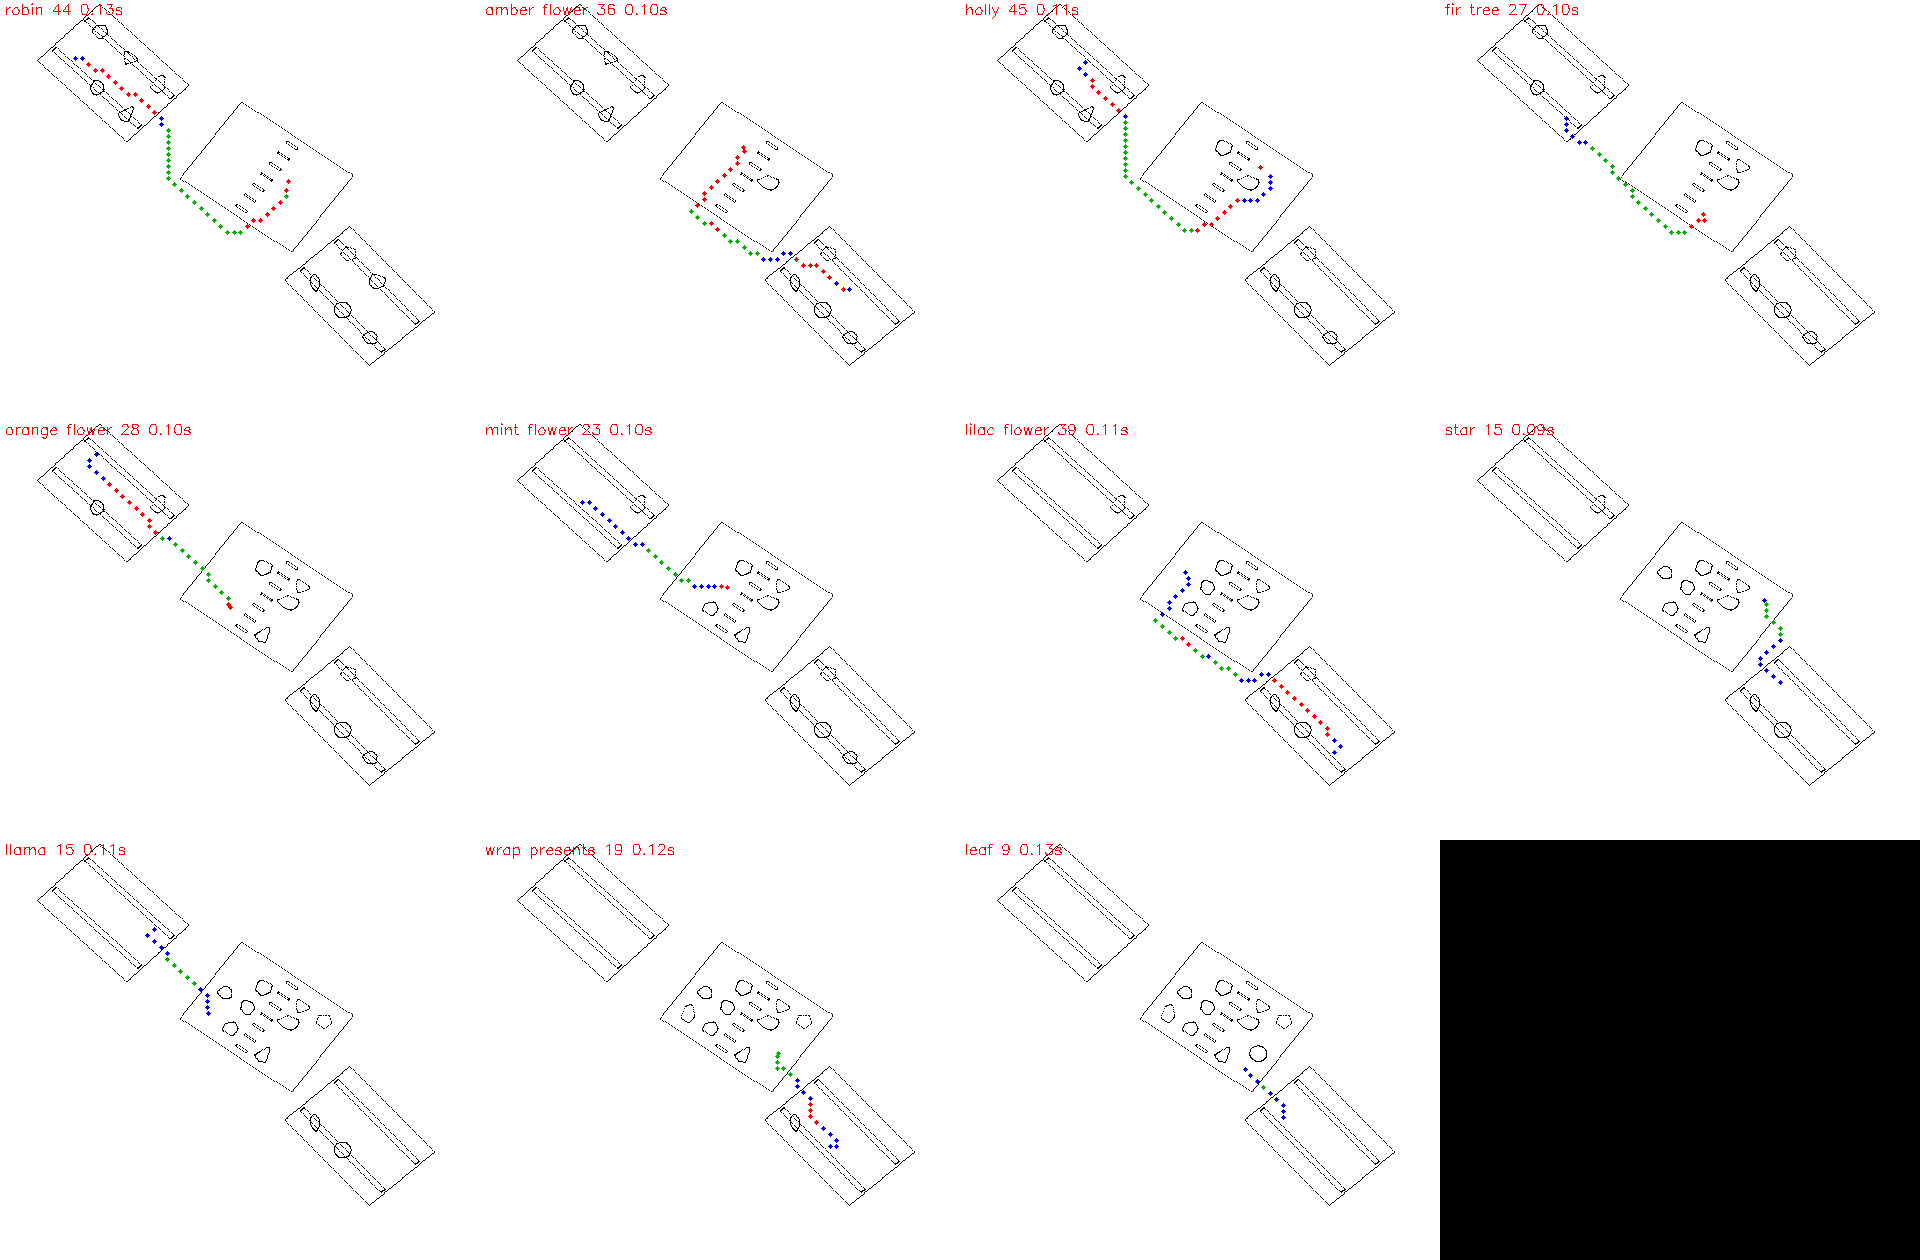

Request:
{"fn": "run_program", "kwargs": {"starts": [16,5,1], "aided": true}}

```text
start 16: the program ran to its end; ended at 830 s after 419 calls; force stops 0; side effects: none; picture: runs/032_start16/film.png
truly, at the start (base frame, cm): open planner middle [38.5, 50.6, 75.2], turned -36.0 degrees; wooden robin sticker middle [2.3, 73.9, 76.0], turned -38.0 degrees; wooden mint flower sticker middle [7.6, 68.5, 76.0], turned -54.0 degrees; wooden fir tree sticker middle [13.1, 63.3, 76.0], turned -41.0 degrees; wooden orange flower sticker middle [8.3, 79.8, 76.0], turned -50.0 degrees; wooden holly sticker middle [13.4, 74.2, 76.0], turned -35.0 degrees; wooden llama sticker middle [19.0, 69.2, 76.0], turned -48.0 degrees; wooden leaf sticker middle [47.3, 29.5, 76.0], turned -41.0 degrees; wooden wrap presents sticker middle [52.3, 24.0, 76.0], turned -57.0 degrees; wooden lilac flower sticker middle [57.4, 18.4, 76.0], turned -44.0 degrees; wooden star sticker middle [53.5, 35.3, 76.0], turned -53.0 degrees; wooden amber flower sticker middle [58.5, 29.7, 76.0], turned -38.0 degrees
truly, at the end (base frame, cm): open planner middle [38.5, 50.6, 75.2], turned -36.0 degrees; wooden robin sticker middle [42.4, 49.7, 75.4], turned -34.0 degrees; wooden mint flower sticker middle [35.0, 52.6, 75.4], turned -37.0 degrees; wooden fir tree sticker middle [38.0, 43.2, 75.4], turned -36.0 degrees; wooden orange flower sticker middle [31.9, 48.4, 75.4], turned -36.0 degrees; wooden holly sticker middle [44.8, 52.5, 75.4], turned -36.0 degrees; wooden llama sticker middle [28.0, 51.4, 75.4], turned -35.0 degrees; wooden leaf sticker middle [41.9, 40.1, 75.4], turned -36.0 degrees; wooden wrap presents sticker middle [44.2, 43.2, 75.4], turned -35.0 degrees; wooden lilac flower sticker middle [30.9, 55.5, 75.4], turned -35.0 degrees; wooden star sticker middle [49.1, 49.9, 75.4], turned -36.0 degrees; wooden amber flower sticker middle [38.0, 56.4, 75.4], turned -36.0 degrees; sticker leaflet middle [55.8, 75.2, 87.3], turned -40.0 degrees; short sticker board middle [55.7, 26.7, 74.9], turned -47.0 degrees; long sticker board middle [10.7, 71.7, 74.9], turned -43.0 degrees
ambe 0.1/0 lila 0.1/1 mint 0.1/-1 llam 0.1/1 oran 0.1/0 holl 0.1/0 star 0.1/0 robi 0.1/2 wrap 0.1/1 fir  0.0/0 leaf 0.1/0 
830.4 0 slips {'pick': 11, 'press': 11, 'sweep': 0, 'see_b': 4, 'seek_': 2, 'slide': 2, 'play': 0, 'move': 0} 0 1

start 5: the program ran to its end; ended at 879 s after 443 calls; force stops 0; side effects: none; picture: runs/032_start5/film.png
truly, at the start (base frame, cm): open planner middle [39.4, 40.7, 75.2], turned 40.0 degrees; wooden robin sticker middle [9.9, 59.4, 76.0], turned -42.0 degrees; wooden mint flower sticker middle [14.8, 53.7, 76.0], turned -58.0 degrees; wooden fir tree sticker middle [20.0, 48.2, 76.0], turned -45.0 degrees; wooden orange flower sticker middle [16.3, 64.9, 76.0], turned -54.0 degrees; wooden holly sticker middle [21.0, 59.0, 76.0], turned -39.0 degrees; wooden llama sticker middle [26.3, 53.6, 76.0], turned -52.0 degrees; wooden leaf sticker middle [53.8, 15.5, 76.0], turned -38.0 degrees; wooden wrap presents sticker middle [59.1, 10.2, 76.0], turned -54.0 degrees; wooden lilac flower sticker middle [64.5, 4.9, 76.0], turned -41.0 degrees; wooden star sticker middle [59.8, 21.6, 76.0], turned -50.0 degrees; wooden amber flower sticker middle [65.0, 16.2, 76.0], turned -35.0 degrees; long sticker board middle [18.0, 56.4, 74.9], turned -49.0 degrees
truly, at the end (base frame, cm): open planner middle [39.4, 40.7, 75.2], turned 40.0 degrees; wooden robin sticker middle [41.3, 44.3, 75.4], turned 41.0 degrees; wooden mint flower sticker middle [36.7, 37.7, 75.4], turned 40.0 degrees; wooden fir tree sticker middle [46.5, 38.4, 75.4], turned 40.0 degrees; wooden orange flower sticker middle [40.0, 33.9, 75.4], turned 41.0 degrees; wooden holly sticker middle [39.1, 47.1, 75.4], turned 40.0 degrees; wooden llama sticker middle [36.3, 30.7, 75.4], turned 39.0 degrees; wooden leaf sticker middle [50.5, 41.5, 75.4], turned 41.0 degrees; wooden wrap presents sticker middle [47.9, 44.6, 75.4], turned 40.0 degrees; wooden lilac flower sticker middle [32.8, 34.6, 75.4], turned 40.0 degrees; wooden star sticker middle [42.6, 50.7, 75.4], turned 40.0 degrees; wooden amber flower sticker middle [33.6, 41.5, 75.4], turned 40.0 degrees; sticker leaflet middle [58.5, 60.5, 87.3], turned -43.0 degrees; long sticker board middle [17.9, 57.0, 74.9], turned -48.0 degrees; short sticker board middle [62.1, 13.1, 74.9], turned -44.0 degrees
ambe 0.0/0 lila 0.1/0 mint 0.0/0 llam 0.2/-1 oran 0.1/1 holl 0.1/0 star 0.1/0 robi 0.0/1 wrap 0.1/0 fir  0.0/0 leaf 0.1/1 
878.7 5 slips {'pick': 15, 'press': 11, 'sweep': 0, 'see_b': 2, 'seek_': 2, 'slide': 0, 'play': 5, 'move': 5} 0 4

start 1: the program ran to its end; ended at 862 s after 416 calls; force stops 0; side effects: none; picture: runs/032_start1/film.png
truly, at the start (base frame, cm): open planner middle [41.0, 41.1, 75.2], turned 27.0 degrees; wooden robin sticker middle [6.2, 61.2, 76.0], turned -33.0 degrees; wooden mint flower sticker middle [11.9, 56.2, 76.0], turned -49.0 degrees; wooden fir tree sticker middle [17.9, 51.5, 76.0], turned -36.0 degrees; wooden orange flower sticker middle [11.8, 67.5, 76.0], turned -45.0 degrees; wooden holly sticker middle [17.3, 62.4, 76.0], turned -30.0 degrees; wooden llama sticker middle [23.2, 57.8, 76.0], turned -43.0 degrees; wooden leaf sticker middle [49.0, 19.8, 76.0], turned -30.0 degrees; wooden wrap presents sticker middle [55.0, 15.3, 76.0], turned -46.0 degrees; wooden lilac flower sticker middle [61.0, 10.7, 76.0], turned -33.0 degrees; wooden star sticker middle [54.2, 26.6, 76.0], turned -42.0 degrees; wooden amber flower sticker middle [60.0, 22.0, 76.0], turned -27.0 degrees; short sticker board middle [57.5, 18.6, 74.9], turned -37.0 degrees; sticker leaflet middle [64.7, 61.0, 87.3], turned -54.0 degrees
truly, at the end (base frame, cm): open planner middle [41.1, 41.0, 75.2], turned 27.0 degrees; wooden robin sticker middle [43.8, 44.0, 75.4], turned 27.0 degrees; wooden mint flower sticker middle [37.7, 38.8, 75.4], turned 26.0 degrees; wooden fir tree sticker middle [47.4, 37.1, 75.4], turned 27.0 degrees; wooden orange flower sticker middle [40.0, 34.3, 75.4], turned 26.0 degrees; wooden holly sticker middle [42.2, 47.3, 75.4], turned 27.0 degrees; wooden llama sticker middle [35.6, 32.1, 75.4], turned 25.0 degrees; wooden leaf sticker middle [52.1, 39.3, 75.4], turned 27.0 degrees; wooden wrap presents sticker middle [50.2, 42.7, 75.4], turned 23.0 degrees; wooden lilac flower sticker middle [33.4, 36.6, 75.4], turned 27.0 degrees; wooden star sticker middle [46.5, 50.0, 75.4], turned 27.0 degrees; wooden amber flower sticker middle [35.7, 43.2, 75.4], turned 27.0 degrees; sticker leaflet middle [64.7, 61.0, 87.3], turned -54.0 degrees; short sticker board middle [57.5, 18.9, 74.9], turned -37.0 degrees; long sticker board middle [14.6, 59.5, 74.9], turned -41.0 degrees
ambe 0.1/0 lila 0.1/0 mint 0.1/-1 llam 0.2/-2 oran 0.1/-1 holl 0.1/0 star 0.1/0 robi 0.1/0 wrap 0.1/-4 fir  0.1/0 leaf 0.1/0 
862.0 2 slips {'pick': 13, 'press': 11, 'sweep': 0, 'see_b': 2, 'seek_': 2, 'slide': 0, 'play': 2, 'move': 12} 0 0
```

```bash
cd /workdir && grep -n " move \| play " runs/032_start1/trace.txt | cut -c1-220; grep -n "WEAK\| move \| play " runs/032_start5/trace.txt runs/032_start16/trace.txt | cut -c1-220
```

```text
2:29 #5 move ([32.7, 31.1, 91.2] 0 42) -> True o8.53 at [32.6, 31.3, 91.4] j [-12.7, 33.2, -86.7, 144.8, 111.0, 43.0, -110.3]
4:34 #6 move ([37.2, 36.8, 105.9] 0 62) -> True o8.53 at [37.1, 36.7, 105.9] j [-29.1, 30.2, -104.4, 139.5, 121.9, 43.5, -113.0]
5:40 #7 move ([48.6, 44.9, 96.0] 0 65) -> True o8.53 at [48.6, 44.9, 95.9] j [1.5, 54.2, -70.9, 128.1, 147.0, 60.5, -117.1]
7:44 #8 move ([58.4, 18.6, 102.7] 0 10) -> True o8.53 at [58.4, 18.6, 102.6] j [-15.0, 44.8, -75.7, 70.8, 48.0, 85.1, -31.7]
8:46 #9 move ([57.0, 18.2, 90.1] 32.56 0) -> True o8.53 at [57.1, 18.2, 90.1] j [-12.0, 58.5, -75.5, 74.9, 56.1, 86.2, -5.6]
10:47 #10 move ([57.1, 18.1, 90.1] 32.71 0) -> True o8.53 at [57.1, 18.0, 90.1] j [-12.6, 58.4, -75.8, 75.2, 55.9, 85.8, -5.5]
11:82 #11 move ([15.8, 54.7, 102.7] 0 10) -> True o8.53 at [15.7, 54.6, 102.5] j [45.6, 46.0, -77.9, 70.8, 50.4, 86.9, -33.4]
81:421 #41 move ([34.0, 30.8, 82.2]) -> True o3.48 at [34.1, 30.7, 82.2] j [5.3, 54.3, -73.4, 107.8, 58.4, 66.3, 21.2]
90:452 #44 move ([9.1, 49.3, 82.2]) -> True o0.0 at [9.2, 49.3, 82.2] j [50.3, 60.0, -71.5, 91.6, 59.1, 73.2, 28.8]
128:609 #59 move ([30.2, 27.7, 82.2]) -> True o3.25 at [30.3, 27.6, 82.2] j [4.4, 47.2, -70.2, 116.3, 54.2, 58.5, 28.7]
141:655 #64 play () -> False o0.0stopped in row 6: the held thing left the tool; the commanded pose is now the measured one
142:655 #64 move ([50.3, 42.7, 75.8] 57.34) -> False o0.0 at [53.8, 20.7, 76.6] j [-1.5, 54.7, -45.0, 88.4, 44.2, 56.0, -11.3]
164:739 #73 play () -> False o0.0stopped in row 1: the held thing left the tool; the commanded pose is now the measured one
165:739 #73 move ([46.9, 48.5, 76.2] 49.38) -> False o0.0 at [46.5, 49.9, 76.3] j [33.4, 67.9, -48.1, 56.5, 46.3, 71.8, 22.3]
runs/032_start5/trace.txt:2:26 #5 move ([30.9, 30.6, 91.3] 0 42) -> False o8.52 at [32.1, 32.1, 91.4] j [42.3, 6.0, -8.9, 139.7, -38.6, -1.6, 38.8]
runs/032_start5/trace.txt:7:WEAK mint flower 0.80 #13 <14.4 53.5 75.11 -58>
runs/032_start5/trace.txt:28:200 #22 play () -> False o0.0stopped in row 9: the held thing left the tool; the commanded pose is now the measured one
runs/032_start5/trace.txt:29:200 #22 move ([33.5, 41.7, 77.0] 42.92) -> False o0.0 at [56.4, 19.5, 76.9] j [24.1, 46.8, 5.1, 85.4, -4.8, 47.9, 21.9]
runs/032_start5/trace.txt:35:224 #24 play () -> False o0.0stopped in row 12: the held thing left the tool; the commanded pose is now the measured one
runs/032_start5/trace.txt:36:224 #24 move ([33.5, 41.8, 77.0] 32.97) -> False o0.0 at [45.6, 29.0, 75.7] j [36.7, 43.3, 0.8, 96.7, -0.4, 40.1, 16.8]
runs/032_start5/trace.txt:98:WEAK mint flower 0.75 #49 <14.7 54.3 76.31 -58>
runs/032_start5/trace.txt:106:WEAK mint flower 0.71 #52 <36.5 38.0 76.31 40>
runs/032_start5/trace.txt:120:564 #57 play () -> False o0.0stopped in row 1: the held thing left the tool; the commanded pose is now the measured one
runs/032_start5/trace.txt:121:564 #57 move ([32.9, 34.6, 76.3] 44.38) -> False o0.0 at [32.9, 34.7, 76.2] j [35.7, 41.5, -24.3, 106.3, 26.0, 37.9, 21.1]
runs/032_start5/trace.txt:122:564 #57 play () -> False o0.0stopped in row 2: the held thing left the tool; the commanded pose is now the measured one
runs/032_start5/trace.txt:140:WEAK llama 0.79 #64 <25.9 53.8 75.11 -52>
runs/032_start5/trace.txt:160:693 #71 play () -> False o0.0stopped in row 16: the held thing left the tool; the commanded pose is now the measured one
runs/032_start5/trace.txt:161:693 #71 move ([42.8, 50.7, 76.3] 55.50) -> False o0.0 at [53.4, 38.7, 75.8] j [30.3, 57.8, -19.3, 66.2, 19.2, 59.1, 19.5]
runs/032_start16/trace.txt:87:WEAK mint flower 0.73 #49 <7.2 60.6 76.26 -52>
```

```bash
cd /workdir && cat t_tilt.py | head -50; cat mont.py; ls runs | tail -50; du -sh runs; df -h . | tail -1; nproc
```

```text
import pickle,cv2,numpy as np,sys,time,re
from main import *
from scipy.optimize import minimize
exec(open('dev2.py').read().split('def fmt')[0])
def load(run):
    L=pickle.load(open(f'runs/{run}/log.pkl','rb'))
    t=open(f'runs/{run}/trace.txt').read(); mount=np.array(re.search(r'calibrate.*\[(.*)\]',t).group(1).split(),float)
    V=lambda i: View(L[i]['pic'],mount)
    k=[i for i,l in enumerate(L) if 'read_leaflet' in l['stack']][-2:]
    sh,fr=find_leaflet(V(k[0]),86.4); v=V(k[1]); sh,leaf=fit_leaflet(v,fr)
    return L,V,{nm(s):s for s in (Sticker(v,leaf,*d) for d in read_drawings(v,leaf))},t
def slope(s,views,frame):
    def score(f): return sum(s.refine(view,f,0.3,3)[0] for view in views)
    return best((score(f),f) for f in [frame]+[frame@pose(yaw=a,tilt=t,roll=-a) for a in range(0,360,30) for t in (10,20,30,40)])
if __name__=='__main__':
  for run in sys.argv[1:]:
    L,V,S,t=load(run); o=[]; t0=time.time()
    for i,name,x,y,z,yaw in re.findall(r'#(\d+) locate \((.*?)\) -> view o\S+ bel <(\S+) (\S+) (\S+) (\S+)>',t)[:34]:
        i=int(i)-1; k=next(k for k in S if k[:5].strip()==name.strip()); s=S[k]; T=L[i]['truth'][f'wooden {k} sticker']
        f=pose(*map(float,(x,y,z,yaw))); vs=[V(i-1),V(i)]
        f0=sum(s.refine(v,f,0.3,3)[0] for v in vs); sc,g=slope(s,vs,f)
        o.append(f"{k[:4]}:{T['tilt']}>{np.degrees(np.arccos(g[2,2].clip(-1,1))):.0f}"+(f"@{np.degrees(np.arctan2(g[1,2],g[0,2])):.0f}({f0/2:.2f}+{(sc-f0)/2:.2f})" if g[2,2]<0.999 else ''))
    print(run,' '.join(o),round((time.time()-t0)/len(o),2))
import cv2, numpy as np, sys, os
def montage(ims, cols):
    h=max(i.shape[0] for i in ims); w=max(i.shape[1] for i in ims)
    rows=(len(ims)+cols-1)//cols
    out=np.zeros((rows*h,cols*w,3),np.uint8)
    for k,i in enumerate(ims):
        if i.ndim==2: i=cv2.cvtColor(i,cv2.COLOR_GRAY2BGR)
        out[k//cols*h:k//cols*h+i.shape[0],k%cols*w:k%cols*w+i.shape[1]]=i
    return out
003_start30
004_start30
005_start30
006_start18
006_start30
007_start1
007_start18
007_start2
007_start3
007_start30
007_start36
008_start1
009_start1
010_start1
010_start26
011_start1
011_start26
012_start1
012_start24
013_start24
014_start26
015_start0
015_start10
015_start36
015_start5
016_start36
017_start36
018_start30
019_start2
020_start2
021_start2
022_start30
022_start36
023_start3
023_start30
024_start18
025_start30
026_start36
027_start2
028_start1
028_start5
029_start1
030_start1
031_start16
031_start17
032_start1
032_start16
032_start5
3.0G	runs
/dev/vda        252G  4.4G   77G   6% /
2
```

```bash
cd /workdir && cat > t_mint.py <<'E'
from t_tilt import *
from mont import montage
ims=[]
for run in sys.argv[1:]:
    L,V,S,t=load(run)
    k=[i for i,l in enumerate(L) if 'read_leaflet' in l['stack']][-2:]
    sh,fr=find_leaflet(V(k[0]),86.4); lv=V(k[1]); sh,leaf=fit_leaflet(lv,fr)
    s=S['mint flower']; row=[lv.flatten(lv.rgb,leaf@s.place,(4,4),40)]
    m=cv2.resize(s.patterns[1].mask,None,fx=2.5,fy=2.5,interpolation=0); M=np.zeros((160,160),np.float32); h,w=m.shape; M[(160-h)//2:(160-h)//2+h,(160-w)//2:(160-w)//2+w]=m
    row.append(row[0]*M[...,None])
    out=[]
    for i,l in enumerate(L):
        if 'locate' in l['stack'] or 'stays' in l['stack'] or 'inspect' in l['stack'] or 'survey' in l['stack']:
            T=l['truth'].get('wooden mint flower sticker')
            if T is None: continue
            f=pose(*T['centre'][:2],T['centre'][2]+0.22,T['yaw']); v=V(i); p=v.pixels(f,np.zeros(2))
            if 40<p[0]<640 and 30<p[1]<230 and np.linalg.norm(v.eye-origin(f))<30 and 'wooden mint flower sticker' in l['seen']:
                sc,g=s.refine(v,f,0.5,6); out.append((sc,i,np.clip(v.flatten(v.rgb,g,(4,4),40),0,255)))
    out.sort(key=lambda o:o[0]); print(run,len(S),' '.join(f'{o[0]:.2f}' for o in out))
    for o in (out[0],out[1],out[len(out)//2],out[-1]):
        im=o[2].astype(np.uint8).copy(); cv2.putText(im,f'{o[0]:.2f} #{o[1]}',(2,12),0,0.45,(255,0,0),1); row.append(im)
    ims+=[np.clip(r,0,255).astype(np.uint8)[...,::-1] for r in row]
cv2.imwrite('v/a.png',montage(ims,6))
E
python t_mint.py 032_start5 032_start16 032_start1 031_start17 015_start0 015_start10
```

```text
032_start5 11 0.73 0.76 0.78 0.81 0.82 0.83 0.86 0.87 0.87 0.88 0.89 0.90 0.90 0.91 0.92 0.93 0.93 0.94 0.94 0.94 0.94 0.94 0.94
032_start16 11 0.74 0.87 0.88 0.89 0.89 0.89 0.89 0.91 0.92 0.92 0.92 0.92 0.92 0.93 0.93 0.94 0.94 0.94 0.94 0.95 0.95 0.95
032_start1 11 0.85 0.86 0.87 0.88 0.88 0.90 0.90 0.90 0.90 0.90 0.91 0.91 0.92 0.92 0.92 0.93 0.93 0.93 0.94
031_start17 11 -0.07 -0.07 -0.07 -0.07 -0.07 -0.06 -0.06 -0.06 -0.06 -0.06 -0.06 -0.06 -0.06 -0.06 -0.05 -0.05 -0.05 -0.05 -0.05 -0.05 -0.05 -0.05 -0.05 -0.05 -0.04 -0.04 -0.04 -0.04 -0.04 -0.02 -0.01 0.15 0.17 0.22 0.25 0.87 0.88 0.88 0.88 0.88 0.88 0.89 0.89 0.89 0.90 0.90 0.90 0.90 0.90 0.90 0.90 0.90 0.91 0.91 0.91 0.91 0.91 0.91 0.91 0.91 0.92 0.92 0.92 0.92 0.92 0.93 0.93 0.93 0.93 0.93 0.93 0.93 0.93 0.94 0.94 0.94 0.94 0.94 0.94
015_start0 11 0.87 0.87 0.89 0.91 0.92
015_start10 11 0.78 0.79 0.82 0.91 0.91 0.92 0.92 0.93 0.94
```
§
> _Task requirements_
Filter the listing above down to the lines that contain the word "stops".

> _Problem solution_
start 16: the program ran to its end; ended at 830 s after 419 calls; force stops 0; side effects: none; picture: runs/032_start16/film.png
start 5: the program ran to its end; ended at 879 s after 443 calls; force stops 0; side effects: none; picture: runs/032_start5/film.png
start 1: the program ran to its end; ended at 862 s after 416 calls; force stops 0; side effects: none; picture: runs/032_start1/film.png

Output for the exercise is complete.